Num Salão de Cabeleireiro

secador1Num salão de cabeleireiro basicamente frequentado por senhoras idosas, a maioria viúvas e tendo como rendimento uma pensão mais ou menos gorda, procura-se através de produtos que se pretendem fiáveis, rolos, permanentes, ripados e com as mãos ágeis de uma cabeleireira, que há décadas sentiu passar-lhe pelos dedos centenas de tipos de cabelos e que consegue transformar cabelos outrora fartos e sedosos, hoje enfraquecidos, brancos e quebradiços, numa cabeça coroada de caracóis perfeitos louros e brilhantes, recuperar alguma da beleza de outrora já que as rugas acentuadas a pele pespontada de pequenas manchas castanhas junto com o andar vagaroso, muitas vezes auxiliado por uma bengala, de quem já muitos caminhos calcorreou, numa vida corrida de mulher habituada a vencer desafios e a exercer as mais variadas profissões, mesmo sem ser diplomada, utilizando para todas elas o seu famoso sexto sentido.

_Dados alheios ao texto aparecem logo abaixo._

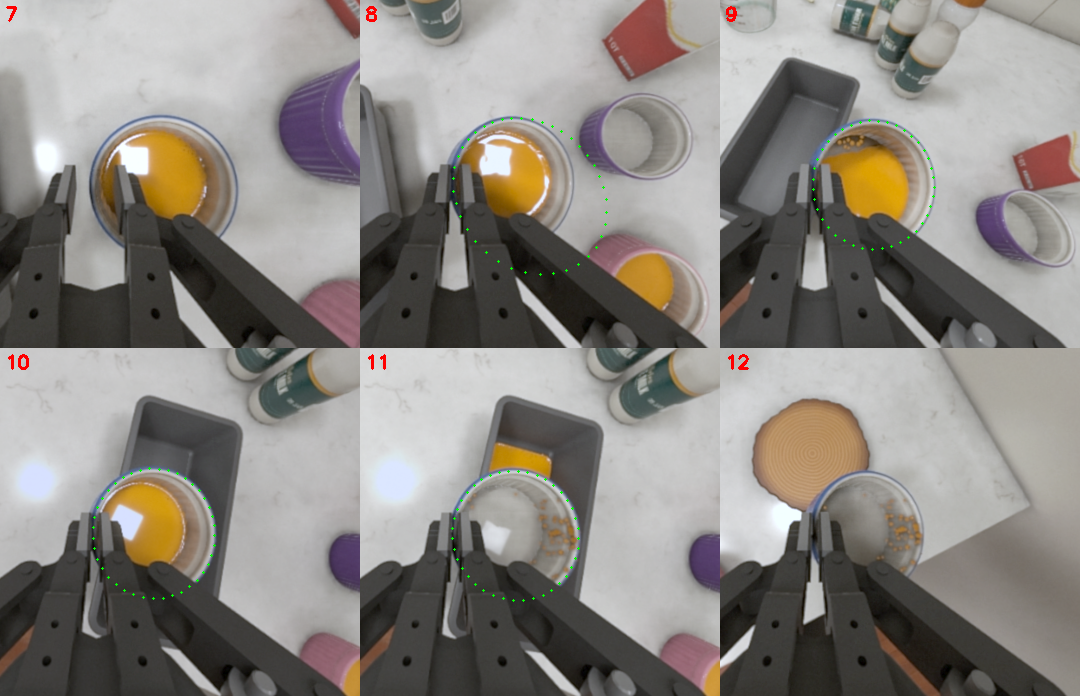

Mas mais ainda do que sair dum salão com a sensação que o corte e o penteado lhes fez recuar alguns anos, mercê de mãos artísticas, a visita semanal, tem como objetivo a procura de um ouvido atento, um abraço apertado e um sorriso de boas vindas.

São mulheres que outrora viveram com os minutos contados entre a profissão que exerceram sem gosto, as gravidezes que lhes preencheram a alma, o companheiro que escolheram num dia em que um segundo olhar lhes estremeceu o coração e juraram perante deus ser para sempre, as noites mal dormidas enquanto os filhos cresciam e que depois das fraldas, do leite, do primeiro dente, a entrada no infantário, depois na escola mais tarde na faculdade sempre lhes mantiveram os olhos abertos de noite pisados de preocupação.

Mais tarde com os filhos casados, eles também com uma vida sujeita a horários apertados e o companheiro que se foi, deixando na memória somente boas recordações e um vazio que, agora que a idade lhes pesa, não sabem como preencher

Vivem agora sós, acompanhadas dia e noite por lembranças e sonhos que ficaram por concretizar e ilusões que as alimentaram e se esfumaram sem se darem conta

E é no salão, enquanto a cabeleireira lhes remexe no cabelo, que elas desfiam numa toada monocórdica e numa aceitação do destino que lhes pacifica as feições, a saudade do companheiro, o orgulho nos filhos que já não as visitam nem a elas recorrem em busca de colo e conselho, os sonhos postos de lado em nome da família, a agilidade dos movimentos, a beleza que cruelmente sentem que as abandonou e sabem jamais recuperarão.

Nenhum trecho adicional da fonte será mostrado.